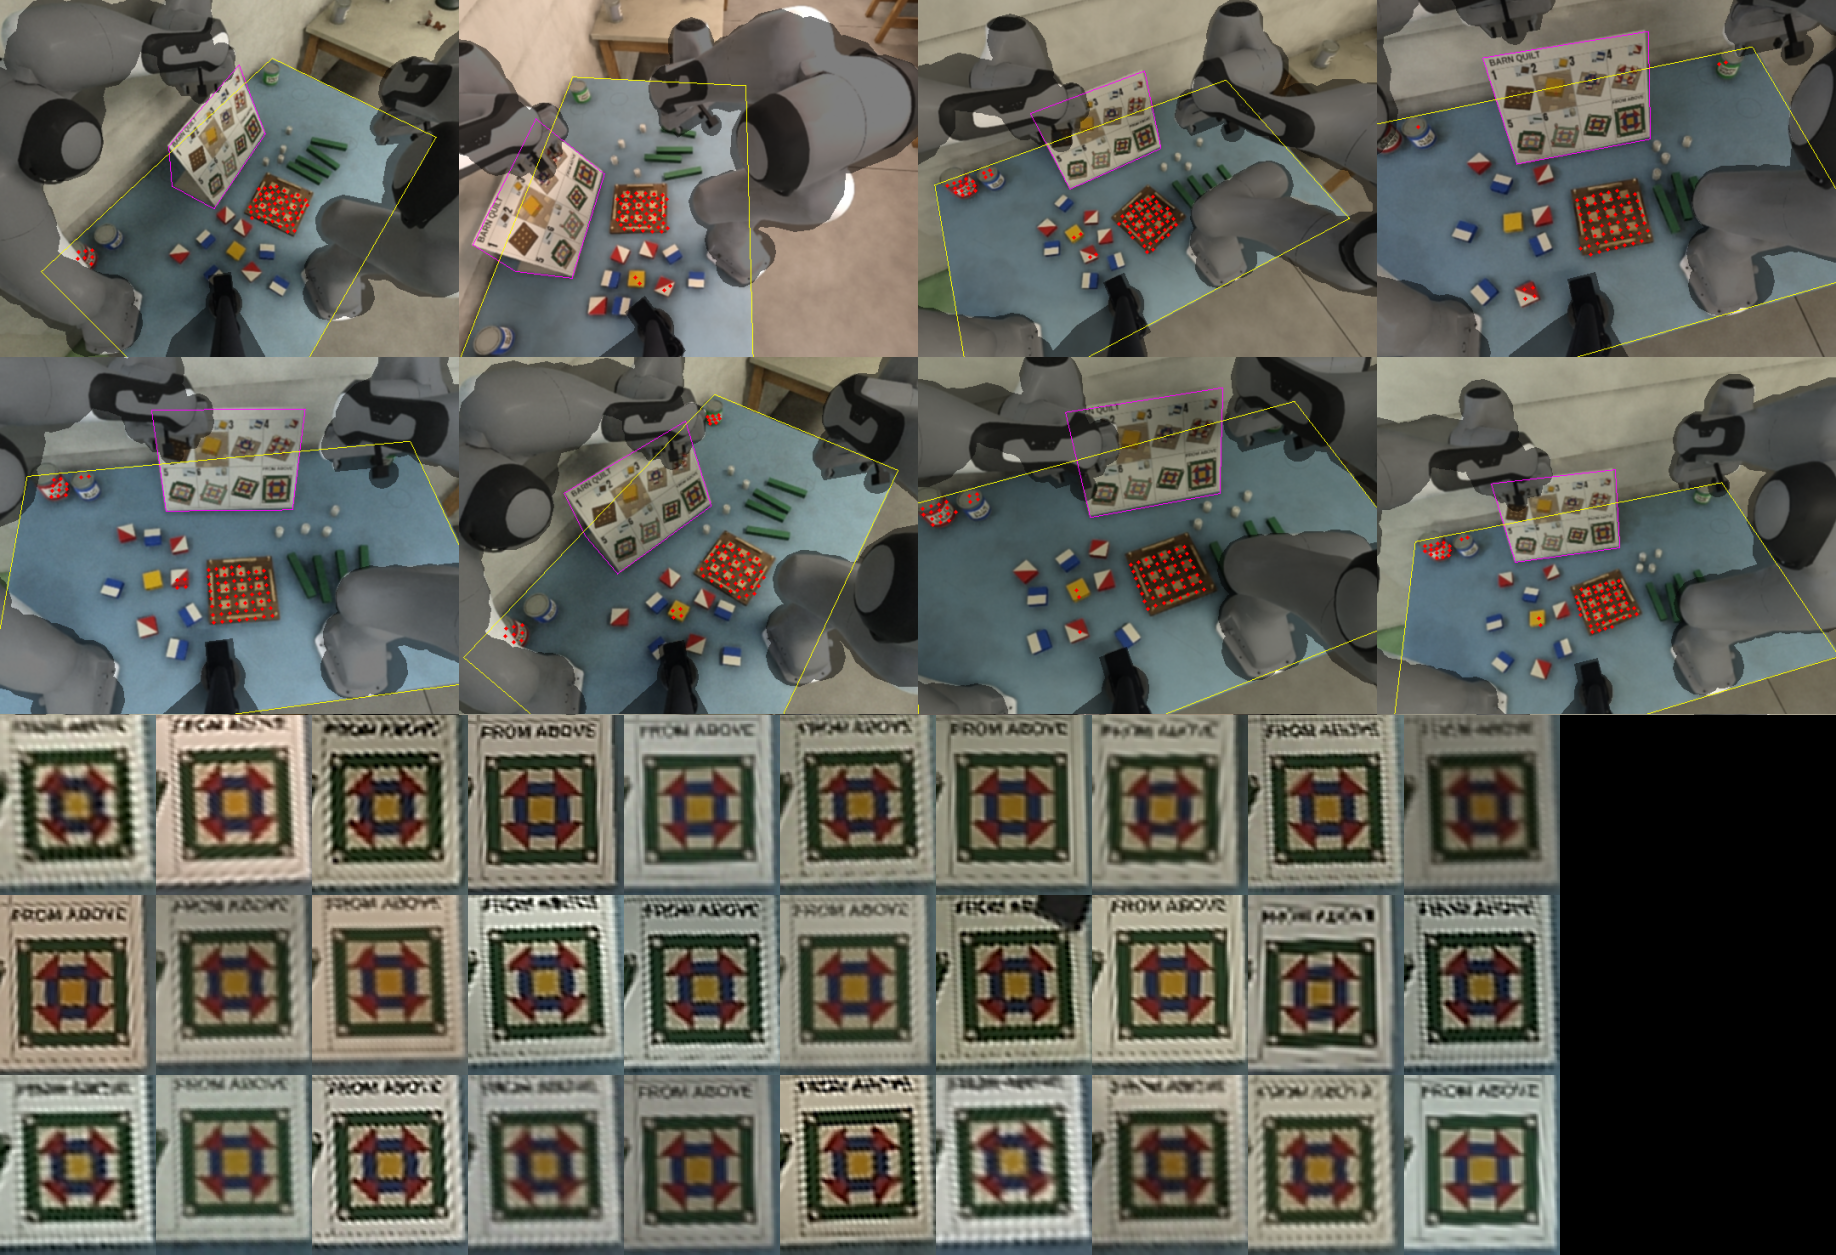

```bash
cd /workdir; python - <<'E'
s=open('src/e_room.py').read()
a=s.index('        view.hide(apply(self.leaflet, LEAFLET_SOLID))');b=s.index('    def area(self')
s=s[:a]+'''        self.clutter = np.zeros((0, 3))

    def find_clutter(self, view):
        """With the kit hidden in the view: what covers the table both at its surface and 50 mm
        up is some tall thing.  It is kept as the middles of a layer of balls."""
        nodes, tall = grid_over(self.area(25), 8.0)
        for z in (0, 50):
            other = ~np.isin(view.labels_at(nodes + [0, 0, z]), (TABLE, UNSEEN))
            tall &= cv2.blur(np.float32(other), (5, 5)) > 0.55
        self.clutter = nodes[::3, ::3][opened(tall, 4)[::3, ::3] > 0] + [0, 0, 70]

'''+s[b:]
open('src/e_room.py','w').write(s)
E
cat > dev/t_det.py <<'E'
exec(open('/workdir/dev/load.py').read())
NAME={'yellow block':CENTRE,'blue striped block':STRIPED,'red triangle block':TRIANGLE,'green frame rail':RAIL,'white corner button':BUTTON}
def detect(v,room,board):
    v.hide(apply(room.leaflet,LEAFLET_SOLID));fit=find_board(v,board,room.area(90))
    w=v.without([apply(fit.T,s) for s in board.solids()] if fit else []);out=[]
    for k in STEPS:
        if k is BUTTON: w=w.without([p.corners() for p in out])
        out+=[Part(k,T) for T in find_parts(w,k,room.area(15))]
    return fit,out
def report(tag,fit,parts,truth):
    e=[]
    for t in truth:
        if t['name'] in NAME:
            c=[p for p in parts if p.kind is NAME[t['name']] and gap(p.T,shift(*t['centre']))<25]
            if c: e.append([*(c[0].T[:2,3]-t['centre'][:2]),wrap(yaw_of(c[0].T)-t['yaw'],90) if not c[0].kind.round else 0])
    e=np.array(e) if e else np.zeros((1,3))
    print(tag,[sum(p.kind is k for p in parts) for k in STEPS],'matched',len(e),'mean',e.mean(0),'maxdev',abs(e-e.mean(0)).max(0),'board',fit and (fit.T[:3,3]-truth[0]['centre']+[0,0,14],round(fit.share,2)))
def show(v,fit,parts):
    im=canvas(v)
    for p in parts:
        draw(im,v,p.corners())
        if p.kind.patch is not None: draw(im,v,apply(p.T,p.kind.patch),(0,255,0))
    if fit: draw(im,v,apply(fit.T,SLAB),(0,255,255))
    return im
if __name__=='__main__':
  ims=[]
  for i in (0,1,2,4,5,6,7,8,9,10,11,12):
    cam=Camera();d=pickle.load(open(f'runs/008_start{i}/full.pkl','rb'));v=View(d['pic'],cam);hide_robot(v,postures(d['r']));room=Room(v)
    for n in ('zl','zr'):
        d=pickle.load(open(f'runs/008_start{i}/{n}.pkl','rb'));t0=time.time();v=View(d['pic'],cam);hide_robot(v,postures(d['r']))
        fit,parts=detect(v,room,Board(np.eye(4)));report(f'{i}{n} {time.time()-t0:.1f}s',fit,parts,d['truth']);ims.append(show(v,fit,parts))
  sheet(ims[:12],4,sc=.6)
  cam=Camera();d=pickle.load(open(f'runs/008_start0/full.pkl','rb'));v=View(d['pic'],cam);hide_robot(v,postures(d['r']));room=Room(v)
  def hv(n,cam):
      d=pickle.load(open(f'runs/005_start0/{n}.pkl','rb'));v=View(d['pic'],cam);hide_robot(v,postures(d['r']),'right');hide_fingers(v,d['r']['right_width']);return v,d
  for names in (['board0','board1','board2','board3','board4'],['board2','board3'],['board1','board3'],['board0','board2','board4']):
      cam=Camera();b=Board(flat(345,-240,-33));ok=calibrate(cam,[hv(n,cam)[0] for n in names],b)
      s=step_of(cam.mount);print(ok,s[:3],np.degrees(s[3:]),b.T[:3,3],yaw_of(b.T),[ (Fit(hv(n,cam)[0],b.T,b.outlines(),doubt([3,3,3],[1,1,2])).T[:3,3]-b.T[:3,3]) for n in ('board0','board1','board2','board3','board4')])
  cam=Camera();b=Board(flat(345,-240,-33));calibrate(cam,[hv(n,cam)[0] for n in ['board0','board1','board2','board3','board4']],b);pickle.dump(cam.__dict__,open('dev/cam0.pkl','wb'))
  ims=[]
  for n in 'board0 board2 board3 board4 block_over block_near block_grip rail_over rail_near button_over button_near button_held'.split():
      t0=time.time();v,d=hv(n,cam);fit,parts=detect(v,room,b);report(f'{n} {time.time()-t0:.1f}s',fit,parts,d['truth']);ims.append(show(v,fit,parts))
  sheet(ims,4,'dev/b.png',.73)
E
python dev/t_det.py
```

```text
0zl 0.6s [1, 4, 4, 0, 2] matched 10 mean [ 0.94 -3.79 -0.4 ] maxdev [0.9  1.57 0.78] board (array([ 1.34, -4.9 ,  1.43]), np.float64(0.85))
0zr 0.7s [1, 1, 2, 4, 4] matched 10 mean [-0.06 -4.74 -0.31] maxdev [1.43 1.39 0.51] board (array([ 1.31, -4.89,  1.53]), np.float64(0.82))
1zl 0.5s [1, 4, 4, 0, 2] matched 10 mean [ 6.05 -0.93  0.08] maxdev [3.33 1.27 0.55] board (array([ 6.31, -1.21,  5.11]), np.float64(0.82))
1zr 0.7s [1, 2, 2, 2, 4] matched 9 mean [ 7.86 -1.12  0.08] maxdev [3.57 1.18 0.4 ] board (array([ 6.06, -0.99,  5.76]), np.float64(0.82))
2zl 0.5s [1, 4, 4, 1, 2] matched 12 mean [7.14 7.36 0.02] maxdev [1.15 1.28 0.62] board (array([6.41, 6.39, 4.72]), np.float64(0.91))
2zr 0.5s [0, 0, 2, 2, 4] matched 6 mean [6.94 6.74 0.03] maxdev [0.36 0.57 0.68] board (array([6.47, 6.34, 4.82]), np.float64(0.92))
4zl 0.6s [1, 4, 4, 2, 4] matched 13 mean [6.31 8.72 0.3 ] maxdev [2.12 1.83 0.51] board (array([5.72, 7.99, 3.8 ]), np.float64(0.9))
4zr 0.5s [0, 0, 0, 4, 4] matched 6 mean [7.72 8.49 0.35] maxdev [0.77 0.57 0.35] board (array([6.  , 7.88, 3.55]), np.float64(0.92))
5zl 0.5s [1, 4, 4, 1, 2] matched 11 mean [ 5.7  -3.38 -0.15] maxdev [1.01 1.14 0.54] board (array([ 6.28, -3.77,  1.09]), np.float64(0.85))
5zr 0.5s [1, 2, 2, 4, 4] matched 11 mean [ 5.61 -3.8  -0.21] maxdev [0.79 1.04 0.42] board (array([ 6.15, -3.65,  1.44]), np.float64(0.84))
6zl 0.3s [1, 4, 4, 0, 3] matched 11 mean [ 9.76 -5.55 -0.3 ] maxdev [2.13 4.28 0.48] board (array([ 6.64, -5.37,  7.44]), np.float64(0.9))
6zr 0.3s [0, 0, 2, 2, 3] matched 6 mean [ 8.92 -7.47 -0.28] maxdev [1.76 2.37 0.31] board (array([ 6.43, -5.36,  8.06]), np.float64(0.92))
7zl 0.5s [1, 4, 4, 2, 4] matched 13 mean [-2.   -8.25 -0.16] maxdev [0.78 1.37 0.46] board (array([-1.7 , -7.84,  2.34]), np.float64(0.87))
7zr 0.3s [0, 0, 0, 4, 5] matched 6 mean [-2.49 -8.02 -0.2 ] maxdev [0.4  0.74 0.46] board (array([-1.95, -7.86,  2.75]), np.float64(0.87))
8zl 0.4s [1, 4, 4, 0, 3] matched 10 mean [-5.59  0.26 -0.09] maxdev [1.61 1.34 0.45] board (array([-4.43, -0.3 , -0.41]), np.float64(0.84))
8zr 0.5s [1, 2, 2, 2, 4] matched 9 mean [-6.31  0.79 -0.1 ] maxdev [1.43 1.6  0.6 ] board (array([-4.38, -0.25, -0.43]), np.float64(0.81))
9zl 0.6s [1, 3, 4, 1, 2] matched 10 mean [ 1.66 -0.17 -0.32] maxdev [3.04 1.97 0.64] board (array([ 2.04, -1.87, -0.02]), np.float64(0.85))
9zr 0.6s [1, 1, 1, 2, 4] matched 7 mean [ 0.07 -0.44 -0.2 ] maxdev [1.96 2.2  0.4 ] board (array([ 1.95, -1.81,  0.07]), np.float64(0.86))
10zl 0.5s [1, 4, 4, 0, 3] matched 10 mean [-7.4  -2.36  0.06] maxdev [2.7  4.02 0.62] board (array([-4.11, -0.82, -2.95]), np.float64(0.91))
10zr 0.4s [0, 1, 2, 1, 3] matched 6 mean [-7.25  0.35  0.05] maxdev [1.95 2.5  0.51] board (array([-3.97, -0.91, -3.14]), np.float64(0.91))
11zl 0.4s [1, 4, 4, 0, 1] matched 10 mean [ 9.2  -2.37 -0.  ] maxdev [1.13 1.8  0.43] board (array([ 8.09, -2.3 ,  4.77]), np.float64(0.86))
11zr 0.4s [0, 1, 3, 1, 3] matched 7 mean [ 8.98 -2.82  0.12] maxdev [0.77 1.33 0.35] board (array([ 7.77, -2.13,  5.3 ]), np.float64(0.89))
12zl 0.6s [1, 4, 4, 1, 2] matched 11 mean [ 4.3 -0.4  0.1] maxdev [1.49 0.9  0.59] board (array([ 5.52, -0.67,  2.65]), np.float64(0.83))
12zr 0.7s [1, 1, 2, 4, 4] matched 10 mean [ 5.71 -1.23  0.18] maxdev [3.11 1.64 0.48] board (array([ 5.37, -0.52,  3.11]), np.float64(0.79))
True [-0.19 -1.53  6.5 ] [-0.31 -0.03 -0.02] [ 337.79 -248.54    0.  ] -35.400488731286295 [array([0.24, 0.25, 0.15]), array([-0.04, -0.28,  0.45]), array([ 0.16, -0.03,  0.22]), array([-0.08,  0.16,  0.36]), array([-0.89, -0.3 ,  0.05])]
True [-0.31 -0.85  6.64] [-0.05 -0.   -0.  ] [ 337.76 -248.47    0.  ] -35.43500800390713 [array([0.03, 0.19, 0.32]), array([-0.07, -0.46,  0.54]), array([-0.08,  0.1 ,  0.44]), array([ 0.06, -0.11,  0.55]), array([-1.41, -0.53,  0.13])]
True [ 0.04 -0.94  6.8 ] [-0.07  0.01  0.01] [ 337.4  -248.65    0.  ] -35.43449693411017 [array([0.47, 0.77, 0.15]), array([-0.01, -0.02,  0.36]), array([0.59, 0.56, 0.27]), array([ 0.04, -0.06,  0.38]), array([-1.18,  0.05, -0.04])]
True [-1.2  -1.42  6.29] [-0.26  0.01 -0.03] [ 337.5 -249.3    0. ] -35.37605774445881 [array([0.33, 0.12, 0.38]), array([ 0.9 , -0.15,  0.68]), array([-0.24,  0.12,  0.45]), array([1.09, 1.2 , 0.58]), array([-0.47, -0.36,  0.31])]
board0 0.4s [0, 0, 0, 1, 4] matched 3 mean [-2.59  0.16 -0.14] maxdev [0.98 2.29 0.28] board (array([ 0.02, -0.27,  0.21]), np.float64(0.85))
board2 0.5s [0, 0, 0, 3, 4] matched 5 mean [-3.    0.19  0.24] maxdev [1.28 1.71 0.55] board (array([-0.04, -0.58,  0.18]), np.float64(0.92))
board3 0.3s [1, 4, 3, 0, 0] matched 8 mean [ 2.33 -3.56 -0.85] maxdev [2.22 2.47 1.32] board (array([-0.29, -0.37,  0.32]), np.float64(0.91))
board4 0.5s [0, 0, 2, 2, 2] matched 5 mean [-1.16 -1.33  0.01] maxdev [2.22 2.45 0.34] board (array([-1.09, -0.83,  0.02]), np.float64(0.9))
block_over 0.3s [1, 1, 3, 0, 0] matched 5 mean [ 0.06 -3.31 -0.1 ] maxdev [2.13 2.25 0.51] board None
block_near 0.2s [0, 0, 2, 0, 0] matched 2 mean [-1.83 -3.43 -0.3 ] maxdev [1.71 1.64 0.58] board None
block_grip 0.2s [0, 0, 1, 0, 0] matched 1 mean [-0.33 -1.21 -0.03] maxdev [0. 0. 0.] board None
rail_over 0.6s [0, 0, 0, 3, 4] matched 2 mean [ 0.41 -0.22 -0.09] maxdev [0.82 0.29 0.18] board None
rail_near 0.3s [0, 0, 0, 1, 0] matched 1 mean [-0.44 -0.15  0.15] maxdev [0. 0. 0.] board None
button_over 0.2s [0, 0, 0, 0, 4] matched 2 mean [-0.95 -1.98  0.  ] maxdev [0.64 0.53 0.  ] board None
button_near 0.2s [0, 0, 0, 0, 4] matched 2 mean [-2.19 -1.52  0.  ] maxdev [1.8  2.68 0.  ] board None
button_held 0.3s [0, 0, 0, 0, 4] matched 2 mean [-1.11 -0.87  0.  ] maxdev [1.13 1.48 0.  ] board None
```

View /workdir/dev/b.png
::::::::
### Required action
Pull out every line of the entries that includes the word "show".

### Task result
def show(v,fit,parts):
        fit,parts=detect(v,room,Board(np.eye(4)));report(f'{i}{n} {time.time()-t0:.1f}s',fit,parts,d['truth']);ims.append(show(v,fit,parts))
      t0=time.time();v,d=hv(n,cam);fit,parts=detect(v,room,b);report(f'{n} {time.time()-t0:.1f}s',fit,parts,d['truth']);ims.append(show(v,fit,parts))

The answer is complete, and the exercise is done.